カ 工事請負契約約款(民間(旧四会)連合協定)・下請契約等
 工事請負契約約款(民間(旧四会)連合協定)・下請契約等も、上記ウで述べた事業者間取引の契約書のひな形を同様に考えることができると思われるため、定型約款には該当しないものと考えられる。[18]



[1] 浅田隆「定型約款」債権法研究会編『詳説改正債権法』(金融財政事情研究会、2017)403頁、中原利明「預金規定の現代的課題」金法2071号(2017)70頁。

[2] 山本・前掲第2回注[7] 48頁、山下友信「民法(債権関係)改正と保険――改正の意義,重要論点及び今後の保険実務」損害保険研究第77巻第2号(2015)178頁、中原・前掲注[1] 70頁。

[3] 衆議院法務委員会議事録第15号(平成28年12月9日)民事局長答弁、浅田・前掲注[1] 406~407頁。
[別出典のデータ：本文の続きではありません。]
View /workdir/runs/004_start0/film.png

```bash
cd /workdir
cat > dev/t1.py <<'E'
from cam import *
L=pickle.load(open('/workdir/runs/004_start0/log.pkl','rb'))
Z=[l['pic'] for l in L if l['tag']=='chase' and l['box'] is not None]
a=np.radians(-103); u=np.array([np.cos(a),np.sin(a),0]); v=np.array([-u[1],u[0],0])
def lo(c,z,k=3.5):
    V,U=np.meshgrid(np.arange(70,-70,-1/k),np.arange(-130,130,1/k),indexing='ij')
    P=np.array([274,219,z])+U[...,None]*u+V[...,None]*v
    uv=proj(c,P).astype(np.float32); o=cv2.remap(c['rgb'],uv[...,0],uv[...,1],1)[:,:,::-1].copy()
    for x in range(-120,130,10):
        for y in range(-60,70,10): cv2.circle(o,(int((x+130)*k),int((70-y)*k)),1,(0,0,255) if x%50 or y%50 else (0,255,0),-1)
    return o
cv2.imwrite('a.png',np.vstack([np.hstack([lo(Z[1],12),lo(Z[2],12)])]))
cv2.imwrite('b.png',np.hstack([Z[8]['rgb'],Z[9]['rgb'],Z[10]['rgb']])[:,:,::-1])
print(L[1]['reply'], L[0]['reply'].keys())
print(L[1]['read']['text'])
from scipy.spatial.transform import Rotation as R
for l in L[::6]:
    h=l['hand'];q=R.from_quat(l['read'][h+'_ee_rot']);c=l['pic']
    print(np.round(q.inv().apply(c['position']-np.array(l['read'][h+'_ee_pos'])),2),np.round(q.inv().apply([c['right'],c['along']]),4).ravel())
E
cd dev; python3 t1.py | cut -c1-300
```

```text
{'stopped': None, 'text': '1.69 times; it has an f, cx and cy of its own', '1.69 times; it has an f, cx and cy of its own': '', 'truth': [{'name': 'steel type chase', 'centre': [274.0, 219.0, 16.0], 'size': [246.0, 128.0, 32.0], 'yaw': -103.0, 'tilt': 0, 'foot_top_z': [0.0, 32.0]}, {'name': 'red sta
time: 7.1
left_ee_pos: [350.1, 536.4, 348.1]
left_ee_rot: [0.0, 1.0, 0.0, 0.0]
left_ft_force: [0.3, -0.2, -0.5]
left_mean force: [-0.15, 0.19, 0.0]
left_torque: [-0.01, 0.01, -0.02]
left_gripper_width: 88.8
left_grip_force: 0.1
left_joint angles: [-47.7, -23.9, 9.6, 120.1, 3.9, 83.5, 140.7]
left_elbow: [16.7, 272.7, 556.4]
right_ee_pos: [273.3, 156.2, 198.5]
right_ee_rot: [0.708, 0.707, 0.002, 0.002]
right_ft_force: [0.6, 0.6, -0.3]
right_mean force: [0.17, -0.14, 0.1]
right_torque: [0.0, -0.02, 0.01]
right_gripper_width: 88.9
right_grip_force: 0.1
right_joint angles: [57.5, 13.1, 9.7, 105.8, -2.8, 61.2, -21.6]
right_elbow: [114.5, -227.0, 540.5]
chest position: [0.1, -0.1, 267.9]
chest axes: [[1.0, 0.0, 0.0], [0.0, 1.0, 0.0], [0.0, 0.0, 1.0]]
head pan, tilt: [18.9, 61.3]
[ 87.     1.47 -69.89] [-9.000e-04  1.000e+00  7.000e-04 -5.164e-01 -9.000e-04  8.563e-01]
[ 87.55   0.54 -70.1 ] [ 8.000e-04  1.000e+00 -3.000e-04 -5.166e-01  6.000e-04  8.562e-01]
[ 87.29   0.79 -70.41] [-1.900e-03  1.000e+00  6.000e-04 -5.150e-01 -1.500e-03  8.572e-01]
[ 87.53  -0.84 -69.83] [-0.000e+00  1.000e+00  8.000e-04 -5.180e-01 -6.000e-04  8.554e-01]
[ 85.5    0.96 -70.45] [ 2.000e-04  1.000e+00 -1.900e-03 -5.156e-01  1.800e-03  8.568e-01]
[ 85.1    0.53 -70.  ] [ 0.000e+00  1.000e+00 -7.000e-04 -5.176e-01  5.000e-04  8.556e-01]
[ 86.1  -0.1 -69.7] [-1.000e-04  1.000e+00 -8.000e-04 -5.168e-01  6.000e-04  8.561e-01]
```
[4] 衆議院法務委員会議事録第15号(平成28年12月9日)民事局長答弁では、取引の実態によるという留保はあるものの、住宅ローン契約書も定型約款に該当すると説明されている。浅田・前掲注[1] 406~407頁では、住宅ローン契約書は定型約款に該当しないと述べられている。

[5] 潮見・前掲第2回注[2] 39頁では、定型約款には該当しないひな型の例として不動産賃貸借契約の書式を挙げる。

[6] 最判平成17年12月16日判タ1200号127頁参照。

[7] 部会資料86-2・2頁参照。

[8] 山下・前掲注[2] 178頁。

[9] 木下孝治「定型約款」損保ジャパン日本興亜福祉財団叢書No.87「保険業法に関する研究会報告書 債権法改正と保険実務」(2016)85頁。

[10] 部会資料86-2・1頁において、本文①~③記載のような指摘がされている。また、衆議院法務委員会議事録第15号(平成28年12月9日)の民事局長答弁においても、「事業者間の取引において用いられる当事者の一方が準備した契約書のひな形は、一般的には定型約款の定義には該当しないと考えられます。」と説明されている。

[11] ただし、画一性要件によって、企業間取引を定型約款に該当しない解釈を導くことができるのかについては疑問が残ると指摘する見解もある(木下・前出注(26)86頁)。

[12] 浅田・前掲注[9] 405~406頁では、本文①~③記載と同様の指摘がされている。衆議院法務委員会議事録第15号(平成28年12月9日)民事局長答弁においても、取引の実態によるものの、銀行取引約定書は個別交渉して修正されることがあり、画一性要件を充たさないため定型約款には該当しないと説明されている。その他、井上聡「定型約款に関する立法提案」金法2014号(2015)5頁、鈴木仁史「改正監督指針等を踏まえた金融機関の反社対策(12)」金法2014号(2015)78頁も同旨。

[13] 定型約款に該当する方向での見解を述べるものとして、森下哲郎「団体による標準契約書等の作成」金融法務研究会報告書(26)「金融取引における約款等をめぐる法的諸問題」(2015)95頁、中原・前掲注[1] 70頁。

[14] 白石大=長谷川卓=松尾博憲「鼎談 10のテーマから学ぶ改正債権法の全体像」金法2072号(2017)32頁(松尾発言)では、「契約を締結するかどうかがある程度客観的な基準によって決まっていて、個性に着目した取引には当たらないから不特定多数の取引ではあるという理解になると考えていました。」と述べられている。

[15] 白石ほか・前掲注[14] 31頁(長谷川発言)。

[16] 白石ほか・前掲注[14] 32頁(長谷川発言)。

[17] 衆議院法務委員会議事録第15号(平成28年12月9日)民事局長答弁。

[18] なお、最判平成26年12月19日判タ1410号65頁の千葉裁判官補足意見においては、川崎市と共同企業体との間で一般競争入札の方法により締結された請負契約の約款について、一般的な約款の意義を示したうえで、その解釈手法につき、当事者の合理的意思解釈を行うべきであるとして、当該約款の解釈を示している。この補足意見の考え方によれば、工事請負約款は、従来の約款には当たるが、定型約款ではないということになる。